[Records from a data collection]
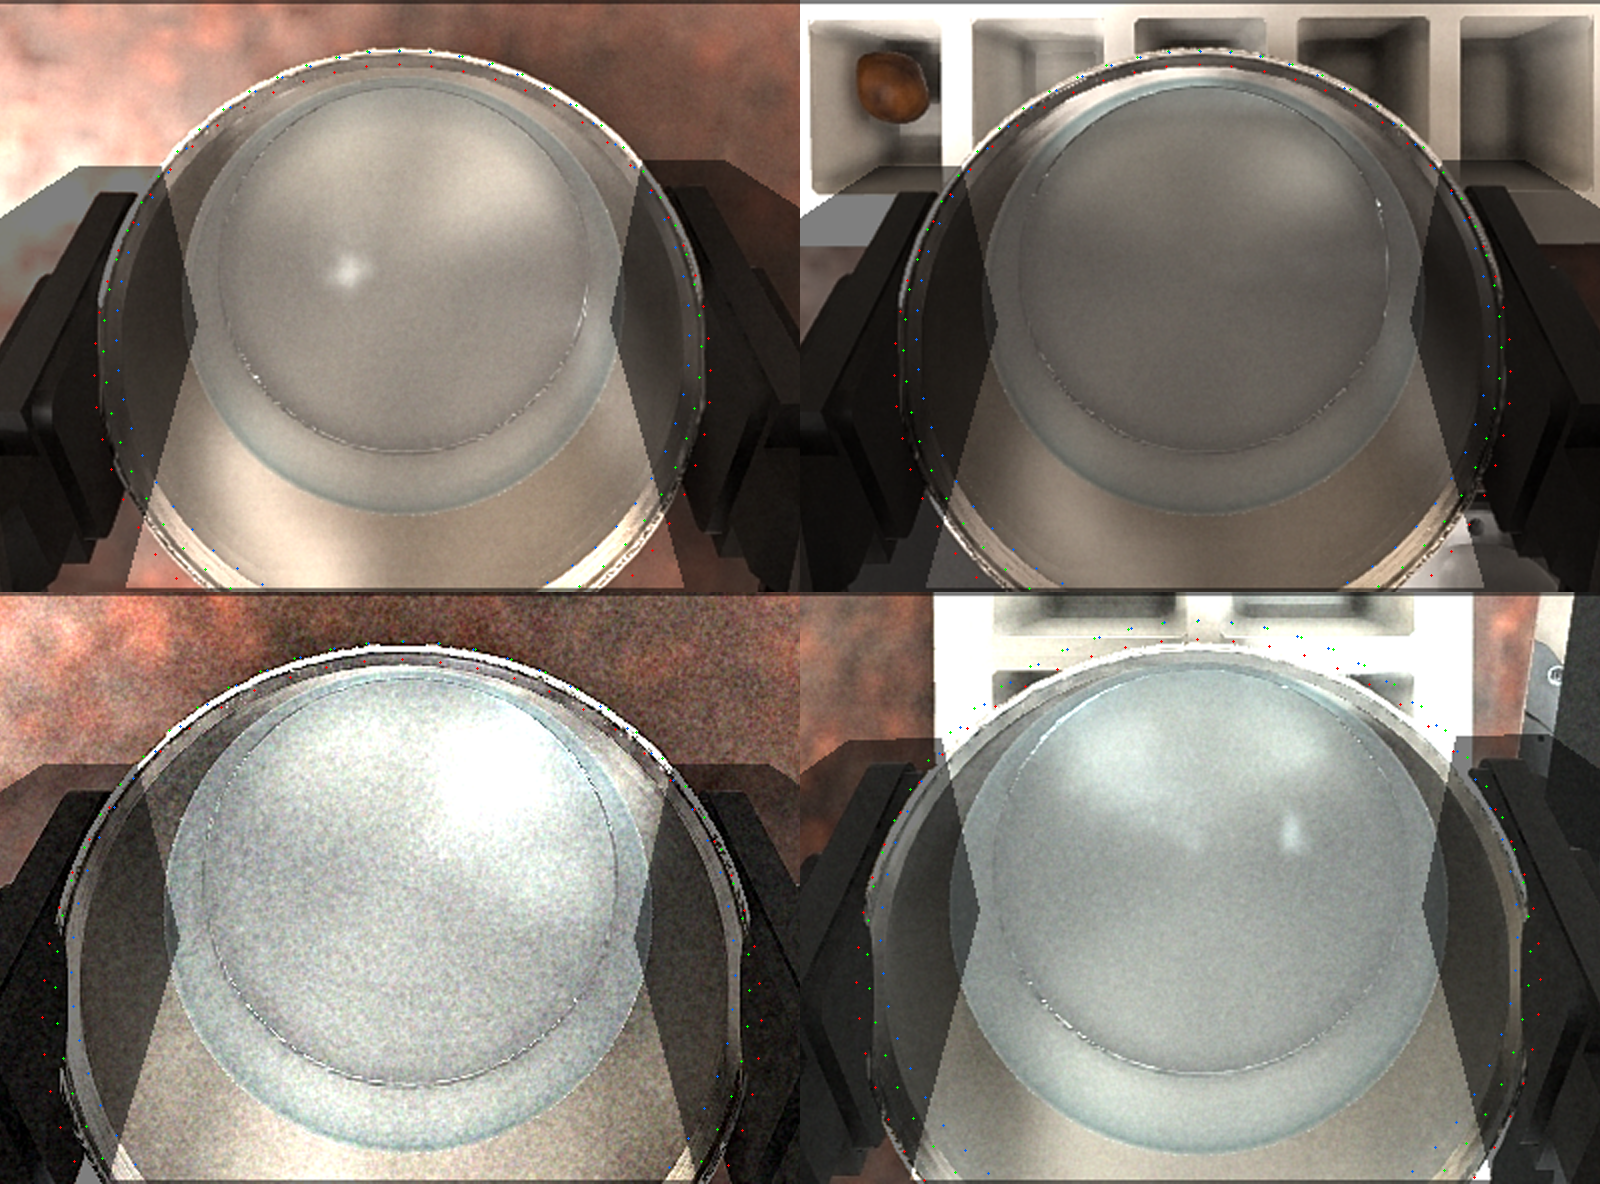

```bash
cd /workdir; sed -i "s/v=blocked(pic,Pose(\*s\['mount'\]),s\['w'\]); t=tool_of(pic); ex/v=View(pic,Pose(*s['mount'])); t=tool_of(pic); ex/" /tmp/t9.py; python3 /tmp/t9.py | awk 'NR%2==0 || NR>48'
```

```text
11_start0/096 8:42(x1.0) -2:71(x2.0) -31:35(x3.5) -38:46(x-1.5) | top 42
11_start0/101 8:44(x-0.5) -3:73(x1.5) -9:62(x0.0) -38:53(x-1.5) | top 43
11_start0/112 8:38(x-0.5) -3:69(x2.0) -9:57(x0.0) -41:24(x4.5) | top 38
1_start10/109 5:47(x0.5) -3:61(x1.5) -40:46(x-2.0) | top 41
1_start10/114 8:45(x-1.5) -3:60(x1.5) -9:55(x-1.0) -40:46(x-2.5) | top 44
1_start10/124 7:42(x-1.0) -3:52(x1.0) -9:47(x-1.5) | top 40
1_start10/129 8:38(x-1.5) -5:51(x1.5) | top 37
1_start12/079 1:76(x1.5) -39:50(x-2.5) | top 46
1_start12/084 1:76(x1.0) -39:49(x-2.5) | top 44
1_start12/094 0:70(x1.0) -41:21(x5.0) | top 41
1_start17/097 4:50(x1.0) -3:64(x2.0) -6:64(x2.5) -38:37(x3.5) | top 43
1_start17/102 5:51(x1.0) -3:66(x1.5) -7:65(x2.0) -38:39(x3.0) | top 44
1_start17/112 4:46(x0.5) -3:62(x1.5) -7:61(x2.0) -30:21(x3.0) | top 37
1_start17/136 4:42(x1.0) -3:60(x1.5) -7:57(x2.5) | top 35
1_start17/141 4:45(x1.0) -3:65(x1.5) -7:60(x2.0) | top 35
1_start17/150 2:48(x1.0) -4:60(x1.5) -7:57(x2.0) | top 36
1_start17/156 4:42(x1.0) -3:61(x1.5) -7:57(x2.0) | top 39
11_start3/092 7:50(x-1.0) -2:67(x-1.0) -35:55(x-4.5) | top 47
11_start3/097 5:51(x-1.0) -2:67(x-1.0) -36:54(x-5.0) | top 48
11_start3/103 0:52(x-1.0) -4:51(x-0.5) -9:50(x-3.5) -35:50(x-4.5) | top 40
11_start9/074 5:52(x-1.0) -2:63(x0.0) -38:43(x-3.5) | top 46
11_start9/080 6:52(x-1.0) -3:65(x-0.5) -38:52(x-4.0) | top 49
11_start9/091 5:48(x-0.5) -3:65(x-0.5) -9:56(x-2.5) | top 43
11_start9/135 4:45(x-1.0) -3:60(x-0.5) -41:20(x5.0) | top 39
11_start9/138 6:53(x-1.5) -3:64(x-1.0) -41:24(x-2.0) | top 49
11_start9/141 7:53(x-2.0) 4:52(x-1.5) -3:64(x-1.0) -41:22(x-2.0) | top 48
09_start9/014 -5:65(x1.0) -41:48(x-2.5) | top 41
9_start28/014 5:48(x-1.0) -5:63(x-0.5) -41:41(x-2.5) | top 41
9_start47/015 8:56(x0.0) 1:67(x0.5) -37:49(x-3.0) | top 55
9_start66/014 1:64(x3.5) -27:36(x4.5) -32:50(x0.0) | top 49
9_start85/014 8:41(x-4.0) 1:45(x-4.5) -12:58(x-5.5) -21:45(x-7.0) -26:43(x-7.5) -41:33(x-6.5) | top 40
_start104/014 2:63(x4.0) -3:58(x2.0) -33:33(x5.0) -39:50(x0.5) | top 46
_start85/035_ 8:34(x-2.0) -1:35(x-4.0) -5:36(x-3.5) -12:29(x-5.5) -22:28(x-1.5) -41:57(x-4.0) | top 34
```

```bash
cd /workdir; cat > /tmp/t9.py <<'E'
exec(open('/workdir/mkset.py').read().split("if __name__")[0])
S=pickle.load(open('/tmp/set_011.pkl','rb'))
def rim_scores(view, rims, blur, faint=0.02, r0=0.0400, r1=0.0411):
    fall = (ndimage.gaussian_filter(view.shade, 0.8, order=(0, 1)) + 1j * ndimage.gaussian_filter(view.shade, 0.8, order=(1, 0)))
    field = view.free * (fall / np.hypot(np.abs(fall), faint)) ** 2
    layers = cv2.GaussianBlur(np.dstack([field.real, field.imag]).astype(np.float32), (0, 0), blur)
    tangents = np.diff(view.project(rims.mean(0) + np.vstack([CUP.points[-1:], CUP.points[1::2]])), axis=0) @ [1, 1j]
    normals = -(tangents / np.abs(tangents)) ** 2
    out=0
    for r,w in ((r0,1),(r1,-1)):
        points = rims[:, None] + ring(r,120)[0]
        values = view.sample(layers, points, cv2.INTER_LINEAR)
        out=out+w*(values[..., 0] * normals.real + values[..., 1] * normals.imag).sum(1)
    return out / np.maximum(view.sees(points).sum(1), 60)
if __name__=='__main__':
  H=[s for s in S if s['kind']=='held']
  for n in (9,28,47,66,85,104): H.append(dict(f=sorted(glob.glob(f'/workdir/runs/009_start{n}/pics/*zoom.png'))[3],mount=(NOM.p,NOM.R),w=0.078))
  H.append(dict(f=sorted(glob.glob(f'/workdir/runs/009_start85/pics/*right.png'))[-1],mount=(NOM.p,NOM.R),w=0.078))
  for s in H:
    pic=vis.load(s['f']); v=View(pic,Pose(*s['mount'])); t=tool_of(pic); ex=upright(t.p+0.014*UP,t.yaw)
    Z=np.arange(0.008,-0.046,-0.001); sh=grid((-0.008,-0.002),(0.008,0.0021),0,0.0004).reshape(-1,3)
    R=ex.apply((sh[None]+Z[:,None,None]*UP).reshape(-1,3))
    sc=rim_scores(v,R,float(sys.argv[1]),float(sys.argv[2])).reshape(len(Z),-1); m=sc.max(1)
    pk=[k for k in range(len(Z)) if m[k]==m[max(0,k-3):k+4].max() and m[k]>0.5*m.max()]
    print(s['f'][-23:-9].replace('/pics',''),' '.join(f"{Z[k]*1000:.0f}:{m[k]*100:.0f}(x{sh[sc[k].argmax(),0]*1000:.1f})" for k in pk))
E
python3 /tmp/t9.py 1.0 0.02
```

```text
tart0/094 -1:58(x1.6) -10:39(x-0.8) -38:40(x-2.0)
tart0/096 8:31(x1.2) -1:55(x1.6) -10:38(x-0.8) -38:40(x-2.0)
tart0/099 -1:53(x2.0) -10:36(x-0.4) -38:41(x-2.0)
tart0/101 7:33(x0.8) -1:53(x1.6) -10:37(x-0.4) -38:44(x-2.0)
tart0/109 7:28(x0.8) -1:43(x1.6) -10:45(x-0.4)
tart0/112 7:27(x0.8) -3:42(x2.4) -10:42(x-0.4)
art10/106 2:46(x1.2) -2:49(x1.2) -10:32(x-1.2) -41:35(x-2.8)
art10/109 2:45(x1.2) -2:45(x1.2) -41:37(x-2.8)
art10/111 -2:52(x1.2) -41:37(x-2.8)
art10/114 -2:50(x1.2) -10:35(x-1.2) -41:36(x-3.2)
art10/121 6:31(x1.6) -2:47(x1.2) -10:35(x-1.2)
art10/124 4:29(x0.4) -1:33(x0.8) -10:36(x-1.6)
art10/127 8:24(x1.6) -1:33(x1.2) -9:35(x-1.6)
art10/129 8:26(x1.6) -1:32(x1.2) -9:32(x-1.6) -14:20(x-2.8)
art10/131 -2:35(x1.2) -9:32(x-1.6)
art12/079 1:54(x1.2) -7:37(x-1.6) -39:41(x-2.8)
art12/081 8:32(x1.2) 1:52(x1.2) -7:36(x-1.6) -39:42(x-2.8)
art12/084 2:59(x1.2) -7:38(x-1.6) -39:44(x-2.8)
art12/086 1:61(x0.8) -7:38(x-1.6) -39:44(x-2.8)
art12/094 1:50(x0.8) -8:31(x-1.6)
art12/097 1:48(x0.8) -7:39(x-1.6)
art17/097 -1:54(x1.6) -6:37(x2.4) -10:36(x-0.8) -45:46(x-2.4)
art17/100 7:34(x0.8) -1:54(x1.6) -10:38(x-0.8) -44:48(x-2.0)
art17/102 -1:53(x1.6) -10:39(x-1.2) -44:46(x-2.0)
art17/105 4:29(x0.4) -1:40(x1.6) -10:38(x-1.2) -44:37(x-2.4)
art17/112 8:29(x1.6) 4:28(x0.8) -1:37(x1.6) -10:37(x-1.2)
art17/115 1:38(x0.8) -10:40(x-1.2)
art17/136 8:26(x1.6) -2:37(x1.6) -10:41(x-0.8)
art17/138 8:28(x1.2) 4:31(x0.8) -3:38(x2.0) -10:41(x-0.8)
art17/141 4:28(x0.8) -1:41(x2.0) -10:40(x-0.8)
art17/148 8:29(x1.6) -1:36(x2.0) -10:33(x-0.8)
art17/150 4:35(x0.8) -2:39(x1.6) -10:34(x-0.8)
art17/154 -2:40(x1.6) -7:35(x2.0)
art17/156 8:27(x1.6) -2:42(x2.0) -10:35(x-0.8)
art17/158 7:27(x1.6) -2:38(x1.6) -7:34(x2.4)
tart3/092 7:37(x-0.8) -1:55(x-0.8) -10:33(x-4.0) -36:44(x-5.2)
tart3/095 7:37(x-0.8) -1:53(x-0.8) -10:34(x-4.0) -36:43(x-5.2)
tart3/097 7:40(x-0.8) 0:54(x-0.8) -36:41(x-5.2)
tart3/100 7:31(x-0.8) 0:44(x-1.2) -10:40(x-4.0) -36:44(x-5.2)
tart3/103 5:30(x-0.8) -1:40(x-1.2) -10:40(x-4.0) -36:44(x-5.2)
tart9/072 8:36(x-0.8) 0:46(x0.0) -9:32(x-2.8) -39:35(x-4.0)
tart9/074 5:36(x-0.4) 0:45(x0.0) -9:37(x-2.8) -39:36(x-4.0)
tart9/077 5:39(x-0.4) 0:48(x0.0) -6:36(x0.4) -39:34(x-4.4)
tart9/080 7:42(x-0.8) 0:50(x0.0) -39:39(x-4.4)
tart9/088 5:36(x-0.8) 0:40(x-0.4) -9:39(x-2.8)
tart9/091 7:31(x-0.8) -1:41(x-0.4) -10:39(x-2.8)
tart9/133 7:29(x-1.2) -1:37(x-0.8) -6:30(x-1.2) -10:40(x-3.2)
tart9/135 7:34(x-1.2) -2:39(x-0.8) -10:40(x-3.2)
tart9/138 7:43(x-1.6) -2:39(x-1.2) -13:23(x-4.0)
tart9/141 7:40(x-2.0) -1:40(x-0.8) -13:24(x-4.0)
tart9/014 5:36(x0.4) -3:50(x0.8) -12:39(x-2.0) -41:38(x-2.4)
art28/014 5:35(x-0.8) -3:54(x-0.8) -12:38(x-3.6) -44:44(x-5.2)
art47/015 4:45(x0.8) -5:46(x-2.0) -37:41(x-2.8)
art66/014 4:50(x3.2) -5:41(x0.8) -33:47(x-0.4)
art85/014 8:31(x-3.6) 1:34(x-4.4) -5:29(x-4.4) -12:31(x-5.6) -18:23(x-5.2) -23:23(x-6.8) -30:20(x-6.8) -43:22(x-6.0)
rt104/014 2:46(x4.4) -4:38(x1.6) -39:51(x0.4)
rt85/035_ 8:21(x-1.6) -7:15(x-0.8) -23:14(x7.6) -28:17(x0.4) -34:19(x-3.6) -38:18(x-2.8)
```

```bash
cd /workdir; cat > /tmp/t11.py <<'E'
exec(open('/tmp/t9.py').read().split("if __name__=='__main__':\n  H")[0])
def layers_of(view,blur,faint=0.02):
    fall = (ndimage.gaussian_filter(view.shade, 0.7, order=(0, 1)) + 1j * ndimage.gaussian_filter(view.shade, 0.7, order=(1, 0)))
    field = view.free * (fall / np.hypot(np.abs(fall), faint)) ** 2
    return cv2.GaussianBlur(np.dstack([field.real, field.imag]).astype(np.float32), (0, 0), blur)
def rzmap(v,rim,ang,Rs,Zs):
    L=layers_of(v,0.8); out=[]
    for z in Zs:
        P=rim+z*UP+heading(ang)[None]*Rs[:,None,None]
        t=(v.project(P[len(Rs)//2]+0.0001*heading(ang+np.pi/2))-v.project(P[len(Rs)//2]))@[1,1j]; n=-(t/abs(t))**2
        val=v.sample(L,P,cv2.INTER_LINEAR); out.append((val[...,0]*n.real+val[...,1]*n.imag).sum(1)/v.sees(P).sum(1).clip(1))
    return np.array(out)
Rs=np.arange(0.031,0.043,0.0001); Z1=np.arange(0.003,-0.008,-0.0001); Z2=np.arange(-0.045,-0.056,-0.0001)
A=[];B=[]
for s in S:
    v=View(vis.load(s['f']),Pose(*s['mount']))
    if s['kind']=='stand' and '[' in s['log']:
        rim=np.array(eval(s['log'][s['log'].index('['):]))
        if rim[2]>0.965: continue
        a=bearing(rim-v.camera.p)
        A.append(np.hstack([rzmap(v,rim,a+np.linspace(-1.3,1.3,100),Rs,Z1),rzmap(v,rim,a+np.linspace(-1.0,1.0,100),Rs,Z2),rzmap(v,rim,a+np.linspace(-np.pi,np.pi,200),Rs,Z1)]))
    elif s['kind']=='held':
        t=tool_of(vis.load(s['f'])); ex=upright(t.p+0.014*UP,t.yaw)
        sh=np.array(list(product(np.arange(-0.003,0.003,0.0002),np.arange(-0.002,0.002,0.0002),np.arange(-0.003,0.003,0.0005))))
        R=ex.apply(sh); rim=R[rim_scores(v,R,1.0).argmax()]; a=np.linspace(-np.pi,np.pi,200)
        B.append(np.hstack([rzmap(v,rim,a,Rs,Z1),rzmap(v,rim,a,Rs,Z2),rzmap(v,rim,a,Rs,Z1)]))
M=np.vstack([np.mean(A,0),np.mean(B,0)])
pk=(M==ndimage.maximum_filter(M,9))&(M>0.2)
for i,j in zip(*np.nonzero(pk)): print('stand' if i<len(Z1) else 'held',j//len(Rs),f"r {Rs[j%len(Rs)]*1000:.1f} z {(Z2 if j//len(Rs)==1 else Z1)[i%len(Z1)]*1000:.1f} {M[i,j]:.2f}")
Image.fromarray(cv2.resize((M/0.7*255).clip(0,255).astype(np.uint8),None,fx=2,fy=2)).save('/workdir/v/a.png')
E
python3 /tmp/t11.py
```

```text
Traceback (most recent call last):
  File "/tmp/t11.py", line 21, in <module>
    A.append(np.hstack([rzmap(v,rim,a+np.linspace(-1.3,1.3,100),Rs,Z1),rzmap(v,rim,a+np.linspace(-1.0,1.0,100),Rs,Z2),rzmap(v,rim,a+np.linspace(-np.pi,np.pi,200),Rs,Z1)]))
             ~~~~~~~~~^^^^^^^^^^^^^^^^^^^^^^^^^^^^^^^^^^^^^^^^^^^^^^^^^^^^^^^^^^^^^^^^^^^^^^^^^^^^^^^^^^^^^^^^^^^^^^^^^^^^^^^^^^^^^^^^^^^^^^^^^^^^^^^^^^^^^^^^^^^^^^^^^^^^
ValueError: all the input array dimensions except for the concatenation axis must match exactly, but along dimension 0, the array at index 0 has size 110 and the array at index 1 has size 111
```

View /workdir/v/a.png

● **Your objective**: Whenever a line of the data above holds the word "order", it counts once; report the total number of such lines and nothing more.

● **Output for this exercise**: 2